- This event has passed.
Research Seminar: Anne Smiley
November 15, 2021 @ 1:30 pm - 2:30 pm
The UNC at Chapel Hill’s Earth, Marine, and Environmental Sciences Department presents the Research Seminar of graduate student Anne Smiley. This event will be held on Monday, November 15th, at 1:25 pm. This seminar will be held both in person and streamed live online. The physical location will be Room G201 on the ground floor of Murray Hall on UNC at Chapel Hill campus, and streamed to the coast in Room 222 at the Institute of Marine Sciences in Morehead City, NC. To view the event online join via Zoom Meeting ID 967 0129 9854.

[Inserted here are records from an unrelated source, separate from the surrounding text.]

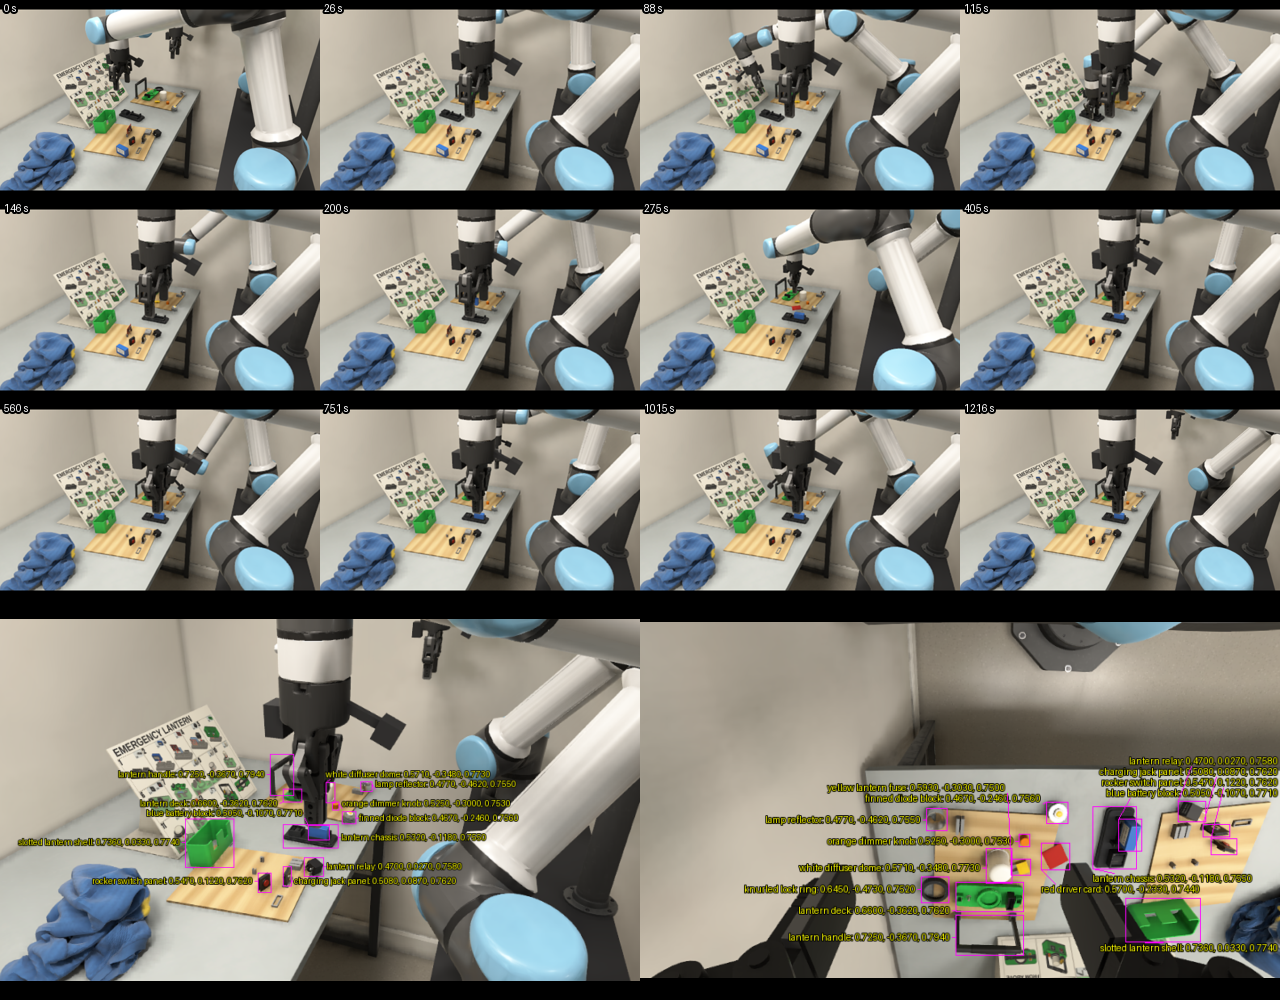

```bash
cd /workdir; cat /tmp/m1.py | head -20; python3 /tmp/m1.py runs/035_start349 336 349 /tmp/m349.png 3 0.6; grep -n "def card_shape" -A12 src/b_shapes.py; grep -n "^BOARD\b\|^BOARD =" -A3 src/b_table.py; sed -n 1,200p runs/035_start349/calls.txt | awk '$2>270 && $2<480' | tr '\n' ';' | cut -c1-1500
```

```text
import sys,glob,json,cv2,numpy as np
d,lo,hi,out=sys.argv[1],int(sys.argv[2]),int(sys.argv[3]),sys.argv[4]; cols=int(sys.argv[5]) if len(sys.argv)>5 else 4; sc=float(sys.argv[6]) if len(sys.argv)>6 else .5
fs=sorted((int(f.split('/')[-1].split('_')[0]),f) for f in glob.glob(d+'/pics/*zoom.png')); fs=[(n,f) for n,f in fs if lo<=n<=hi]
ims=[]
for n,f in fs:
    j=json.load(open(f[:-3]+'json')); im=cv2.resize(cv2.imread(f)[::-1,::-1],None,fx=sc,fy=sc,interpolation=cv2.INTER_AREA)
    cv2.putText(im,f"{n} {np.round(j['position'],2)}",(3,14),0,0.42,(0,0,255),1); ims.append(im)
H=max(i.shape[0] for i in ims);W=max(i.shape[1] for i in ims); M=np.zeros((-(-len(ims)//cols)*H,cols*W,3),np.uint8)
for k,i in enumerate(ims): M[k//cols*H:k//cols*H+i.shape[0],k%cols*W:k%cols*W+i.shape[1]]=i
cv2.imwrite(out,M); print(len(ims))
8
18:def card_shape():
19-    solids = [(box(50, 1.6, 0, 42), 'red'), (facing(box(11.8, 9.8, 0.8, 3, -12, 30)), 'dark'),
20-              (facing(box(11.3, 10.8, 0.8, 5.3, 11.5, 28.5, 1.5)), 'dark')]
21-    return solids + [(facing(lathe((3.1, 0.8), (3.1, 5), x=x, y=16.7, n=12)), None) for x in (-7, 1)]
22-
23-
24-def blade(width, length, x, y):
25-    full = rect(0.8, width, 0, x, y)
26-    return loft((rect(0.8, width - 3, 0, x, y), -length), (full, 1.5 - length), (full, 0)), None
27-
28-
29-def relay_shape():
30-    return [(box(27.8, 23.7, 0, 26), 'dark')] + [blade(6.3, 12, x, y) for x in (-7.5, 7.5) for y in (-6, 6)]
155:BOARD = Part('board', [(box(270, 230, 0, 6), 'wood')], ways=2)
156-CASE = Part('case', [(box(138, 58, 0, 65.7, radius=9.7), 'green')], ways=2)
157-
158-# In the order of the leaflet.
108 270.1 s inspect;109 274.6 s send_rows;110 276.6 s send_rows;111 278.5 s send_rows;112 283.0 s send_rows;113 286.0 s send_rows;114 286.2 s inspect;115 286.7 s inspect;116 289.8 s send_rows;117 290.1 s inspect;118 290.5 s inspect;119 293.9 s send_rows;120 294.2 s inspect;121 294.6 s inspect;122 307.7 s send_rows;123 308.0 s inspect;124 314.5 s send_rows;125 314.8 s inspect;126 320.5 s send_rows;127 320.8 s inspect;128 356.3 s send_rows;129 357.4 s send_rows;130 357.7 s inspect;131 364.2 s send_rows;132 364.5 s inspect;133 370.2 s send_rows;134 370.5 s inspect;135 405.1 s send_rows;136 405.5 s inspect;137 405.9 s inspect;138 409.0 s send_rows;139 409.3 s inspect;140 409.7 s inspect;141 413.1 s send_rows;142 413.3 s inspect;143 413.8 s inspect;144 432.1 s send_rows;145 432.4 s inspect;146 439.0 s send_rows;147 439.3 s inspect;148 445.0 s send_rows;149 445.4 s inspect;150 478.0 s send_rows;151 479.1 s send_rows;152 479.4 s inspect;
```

Seminar Title: Natural systems provide flood resilience through nitrogen regulation in an urban estuarine environment
Abstract: Major storms and floods are expected to increase in frequency, consequently increasing coastal communities’ exposure to hazards. Flood waters can transport harmful pollutants, pathogens, and nutrients into a system, which can degrade water quality. Excess reactive nitrogen can negatively affect coastal ecosystems, economies, and public health by fueling nuisance algal blooms, hypoxia, and fish kills. Natural habitats can buffer against water quality degradation by converting reactive nitrogen to dinitrogen gas in a process called denitrification. That dinitrogen gas is then lost to the atmosphere, permanently removing it from the system. However, there is a gap in knowledge about nitrogen regulation capacities within a developed system. Our group aimed to quantify the nitrogen cycling processes by natural landscapes (e.g., marshes and swamp forests) and urban landscapes (e.g., lawns and stormwater ponds) in Eastern North Carolina (ENC). We also sought out to understand how distributions of these landscapes have changed over time and what the implications are for nitrogen regulation capacity. Our results suggest that emergent and forested wetlands are extremely valuable for nitrogen removal during fair-weather and storm (nutrient enriched) conditions. Lawns exhibited lower denitrification rates, but since they are so abundant, lawns likely played a substantial role in removing nitrogen during Hurricane Florence. Distributions of natural habitats and developed landscape have changed over the last two decades, but those changes are not homogenous across ENC. Our study sites show that areas that have experienced more development within Hurricane Florence’s floodplain show the greatest decreases in nitrogen removal capacity. Distributions of habitats within floodplains have important implications for the water quality regulation services that are provided to a coastal community and can impact peoples’ experiences during and after major storms.